王様は絶対にキスをしない。抱きしめて、囁いて、優しい言葉をかけて、手を繋いでくれるだけ。少し、ほんの少しだけ寂しい気もしたけど我が儘言ってられない。何より俺は王様のことが好きで、それで王様が俺に構ってくれるならそれだけでもう幸せじゃないかって思うから。

「・・・俺、つぎはっ!もっと、頑張るから・・・・」

暗い部屋に声が、泣きじゃくる声が響く。

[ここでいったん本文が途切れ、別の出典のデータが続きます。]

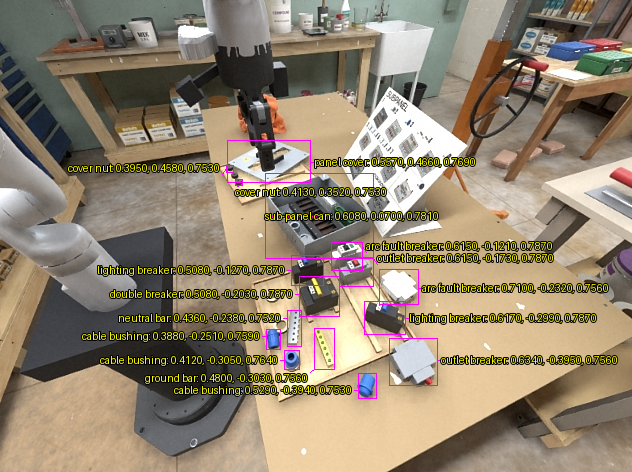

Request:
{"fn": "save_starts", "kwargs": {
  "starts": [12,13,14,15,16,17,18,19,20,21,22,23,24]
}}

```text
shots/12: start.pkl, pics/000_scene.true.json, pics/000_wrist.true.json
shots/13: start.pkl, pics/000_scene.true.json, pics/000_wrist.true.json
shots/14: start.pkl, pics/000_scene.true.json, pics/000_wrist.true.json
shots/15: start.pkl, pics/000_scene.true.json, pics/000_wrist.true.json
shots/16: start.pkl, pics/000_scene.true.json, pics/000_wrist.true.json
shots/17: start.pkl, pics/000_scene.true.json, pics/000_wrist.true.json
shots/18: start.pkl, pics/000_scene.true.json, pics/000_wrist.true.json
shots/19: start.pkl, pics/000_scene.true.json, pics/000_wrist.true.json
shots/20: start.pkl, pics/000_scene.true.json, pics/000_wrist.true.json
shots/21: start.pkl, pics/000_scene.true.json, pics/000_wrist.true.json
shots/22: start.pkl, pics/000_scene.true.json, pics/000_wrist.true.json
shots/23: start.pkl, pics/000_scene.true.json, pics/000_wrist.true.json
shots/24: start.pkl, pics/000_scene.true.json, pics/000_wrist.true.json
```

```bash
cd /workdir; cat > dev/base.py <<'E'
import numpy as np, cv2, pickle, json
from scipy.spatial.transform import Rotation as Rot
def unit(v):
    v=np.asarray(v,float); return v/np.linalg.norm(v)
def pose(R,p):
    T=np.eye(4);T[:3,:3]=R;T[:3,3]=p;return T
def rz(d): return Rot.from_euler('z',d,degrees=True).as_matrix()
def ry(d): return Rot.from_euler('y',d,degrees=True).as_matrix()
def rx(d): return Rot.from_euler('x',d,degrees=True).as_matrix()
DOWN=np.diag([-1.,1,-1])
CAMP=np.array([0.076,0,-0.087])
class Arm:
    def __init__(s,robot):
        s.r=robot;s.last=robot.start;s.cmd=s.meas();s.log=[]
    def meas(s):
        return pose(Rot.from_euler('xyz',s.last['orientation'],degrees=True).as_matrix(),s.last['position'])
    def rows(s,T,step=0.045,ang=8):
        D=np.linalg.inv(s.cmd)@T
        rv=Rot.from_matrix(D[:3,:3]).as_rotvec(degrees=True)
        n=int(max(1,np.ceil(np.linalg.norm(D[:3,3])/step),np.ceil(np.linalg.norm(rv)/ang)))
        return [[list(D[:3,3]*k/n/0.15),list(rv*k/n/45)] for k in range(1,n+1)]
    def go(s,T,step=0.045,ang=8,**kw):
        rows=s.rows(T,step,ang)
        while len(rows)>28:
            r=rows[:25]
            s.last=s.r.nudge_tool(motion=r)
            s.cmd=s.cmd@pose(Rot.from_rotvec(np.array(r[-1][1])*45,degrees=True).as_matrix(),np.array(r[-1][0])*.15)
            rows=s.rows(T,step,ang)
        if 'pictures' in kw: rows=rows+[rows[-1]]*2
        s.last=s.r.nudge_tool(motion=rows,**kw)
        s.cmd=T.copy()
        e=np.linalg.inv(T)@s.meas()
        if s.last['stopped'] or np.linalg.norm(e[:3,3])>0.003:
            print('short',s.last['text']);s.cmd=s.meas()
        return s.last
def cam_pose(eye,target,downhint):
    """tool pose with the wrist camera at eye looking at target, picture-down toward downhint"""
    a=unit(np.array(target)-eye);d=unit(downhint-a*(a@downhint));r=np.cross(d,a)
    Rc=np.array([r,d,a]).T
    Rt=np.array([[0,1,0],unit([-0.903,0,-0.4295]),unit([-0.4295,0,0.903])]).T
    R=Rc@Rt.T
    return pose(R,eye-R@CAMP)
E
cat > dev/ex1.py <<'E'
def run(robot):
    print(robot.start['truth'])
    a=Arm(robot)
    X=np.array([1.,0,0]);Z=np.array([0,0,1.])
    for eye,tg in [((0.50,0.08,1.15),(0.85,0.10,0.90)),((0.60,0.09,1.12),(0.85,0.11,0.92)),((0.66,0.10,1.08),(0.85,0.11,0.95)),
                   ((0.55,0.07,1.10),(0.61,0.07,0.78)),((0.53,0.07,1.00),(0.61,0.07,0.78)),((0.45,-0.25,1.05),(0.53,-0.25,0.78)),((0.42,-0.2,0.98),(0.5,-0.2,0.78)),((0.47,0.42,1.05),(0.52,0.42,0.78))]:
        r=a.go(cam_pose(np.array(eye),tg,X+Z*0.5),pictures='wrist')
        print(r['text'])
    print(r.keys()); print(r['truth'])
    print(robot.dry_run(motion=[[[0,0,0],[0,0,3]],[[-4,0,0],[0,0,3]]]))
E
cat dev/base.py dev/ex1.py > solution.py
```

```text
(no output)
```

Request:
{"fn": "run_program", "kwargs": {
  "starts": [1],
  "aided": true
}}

優しく背中を叩く音が耳に聴こえてシンドバットは優しいなって改めて思った。

「・・・・あぁ。・・・・・・」

目の前の視界が余計に暗くなる。真っ暗な部屋だったから感触だけしかわからなかった。

「・・・・シンドバット・・・・?」

何も言わない王様は俺の肩に顎をのせて「大丈夫だから」と言ってまた背中を軽く叩いてくれた。

「・・・・ありがと、」

そうお礼を言った俺の唇にはまだ、先程の柔らかい感触と熱さが残っていた。



見えないキス
(それは優しい味つけ)


最初はシンジャよりシンジュ派でした。